Pilot new technologies through your core business and brand with voice

This might not be groundbreaking advice, but it’s a surprising misstep when new tech comes along. Even as the market of voice experiences has matured, the earliest successful voice experiences were those that were core to the customer experience brands already offered. In creating Alexa skills and Google actions for brands like Starbucks & Nike, it was the reordering of a go-to order at Starbucks to manage in-store foot traffic, or a surprise sneaker drop through media partnership that moved the needle and supported their day-to-day businesses. As a parallel, fashion brands creating digital styles for avatars are an extension of the value exchange currently in place in the physical world and represent a strong first-mover advantage and brand-building opportunity, but can we say the same for toilet paper NFTs

While the early skills and actions built by Starbucks and Nike are not necessarily core business channels now, these early efforts allowed the organizations to get familiar with underlying capabilities and requirements of voice — like mastering custom NLU models, or establishing devops and partnerships — to support long-term initiatives. By starting small in support of their core business, they were able to build from their early pilots rather than just generate ephemeral buzz, without real KPIs or strategic value. Instead, they delivered stronger connections between their brand and audiences without the missteps; it’s with this aim that metaverse and web3 should be explored for brands starting out.

Experiment & invest: Building depth over breadth

Five years ago, for a brand to go ‘all-in’ on voice might have meant something like achieving widespread reach by having a voice experience with your customers across as many smart speaker/voice assistant platforms as you could, leveraging some underlying consistent interaction model around a core service.  

But as the market has matured even further these last few years, going “voice all-in” for brands and enterprises has evolved from achieving cross-platform reach to forming a rigorous technological strategy. The depth of valuable strategies spans building proficiencies in domain-specific language models, low-latency speech recognition, speech sentiment analysis and previously mentioned, developing brand-owned custom assistants. By going deep with the available technologies incrementally over time, brands can deliver more valuable experiences in physical and digital relationship environments.
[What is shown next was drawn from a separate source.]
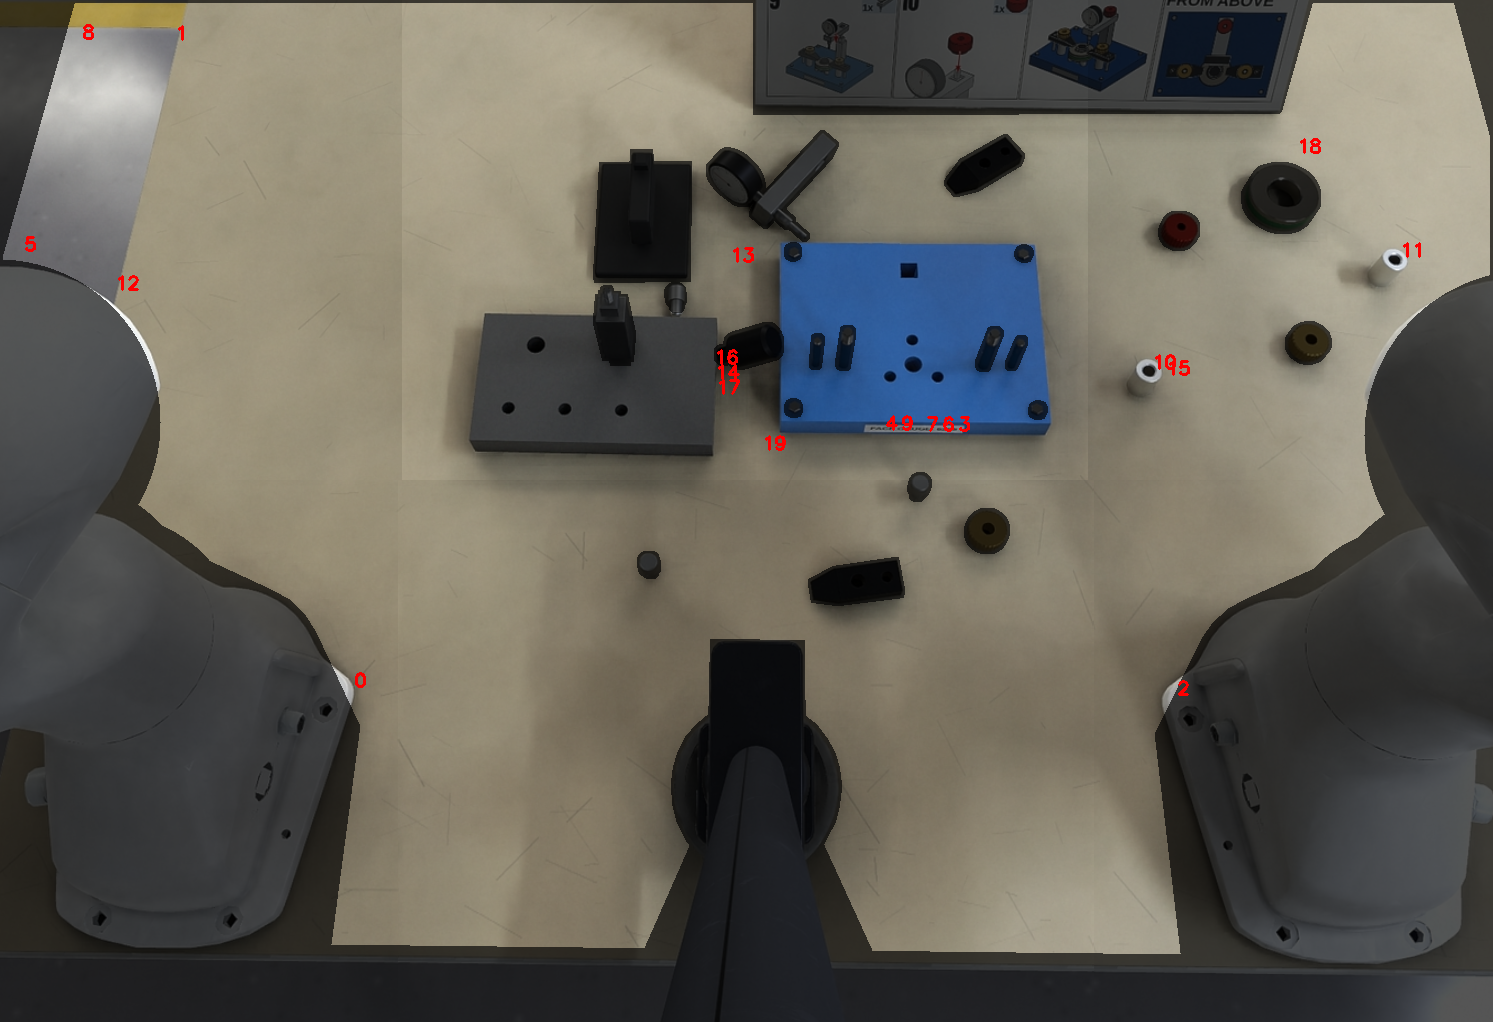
This strategy has been deployed effectively in Financial Services with brands like Bank of America, who have iteratively improved their voice assistant Erica year-over-year to incredible gains and through the technology acquisition plays at brands like Peloton, Sonos and Microsoft who have made highly specialized acquisition plays for robust technology capabilities that shape their customer experience, hardware and vertical technology strategies, respectively. 

Since 2018, job creation and demand for web3-related roles have consistently grown hundreds of percent annually, due to the relative nascency of the tech and promise of what these proficiencies will usher in; and the forecasted demand in years to come is expected to be higher still. The opportunity to explore these technologies – either in-house or through partnerships – should help those brands looking to go “all-in” bide their time while ensuring the virtual and physically-augmented experiences they aim to support can truly match their ambitions without stumbling over a near-sighted objective.

Voice’s rise to mainstream prominence provides lessons for brands when considering their relationships with web3 and tactics to tackle the augmented worlds of the future. And it’s clear that voice’s story relative to these technologies is one of convergence, evidenced by next-gen projects like Meta’s own announced ambitions to build a voice assistant for the metaverse that “blows Alexa and Siri away,” among others. Still, as the crypto wallet becomes as ubiquitous as the mobile app, we know what we’ll see: big tech and major brands leading and inspiring FOMO, some early “innovators” hitting reset and the inevitable leapfrogging and success by patient observers & savvy early adopters with a long-term view.